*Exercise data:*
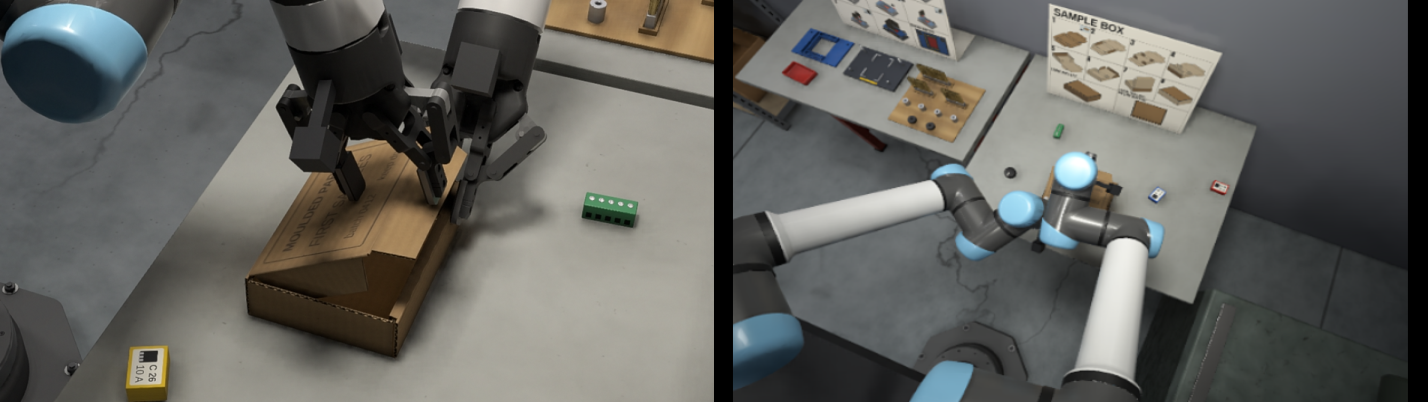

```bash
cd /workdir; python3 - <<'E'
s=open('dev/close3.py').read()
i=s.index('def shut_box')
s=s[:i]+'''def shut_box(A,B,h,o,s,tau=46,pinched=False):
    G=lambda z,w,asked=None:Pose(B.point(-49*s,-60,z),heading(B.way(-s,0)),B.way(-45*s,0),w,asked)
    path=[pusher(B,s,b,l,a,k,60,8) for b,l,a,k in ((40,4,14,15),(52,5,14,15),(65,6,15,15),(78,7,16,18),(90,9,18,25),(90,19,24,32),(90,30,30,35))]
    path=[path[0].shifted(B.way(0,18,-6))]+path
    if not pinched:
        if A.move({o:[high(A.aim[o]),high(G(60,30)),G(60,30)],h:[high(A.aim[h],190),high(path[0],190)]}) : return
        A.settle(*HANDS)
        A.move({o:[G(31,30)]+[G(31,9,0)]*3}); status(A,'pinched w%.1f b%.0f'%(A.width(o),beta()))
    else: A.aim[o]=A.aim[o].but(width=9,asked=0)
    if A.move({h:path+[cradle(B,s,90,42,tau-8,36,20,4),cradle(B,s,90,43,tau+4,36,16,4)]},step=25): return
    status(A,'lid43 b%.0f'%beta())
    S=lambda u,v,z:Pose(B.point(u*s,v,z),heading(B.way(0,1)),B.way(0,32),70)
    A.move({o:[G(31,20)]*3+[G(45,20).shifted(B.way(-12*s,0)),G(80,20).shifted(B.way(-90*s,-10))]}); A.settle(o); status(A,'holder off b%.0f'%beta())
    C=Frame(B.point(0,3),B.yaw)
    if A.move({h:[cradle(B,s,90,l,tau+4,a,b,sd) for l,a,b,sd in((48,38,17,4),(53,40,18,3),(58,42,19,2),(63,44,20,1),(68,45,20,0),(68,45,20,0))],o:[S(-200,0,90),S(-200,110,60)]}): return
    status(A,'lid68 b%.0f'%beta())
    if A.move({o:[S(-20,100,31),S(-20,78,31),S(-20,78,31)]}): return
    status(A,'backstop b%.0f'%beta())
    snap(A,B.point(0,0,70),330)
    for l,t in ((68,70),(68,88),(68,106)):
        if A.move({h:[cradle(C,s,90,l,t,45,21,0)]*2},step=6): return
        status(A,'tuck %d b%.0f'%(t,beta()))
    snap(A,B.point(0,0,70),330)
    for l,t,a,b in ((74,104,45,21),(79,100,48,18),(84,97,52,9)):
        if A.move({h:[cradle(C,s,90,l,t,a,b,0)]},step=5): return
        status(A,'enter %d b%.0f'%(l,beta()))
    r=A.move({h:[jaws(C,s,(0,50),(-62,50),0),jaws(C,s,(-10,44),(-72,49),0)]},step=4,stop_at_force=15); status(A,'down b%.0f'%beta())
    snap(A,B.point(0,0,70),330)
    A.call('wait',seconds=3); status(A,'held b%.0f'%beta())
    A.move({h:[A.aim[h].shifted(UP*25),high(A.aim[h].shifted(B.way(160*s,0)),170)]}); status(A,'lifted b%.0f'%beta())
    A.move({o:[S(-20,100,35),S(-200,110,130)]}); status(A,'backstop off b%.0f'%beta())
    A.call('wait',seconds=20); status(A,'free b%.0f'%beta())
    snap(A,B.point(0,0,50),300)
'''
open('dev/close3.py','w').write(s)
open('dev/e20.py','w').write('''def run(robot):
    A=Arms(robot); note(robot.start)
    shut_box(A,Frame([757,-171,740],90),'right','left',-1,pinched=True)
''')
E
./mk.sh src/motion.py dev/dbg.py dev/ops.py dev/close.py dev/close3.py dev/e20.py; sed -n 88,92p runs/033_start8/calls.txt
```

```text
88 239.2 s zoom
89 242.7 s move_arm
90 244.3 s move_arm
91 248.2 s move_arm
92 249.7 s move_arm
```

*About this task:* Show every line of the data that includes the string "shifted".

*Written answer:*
    path=[path[0].shifted(B.way(0,18,-6))]+path
    A.move({o:[G(31,20)]*3+[G(45,20).shifted(B.way(-12*s,0)),G(80,20).shifted(B.way(-90*s,-10))]}); A.settle(o); status(A,'holder off b%.0f'%beta())
    A.move({h:[A.aim[h].shifted(UP*25),high(A.aim[h].shifted(B.way(160*s,0)),170)]}); status(A,'lifted b%.0f'%beta())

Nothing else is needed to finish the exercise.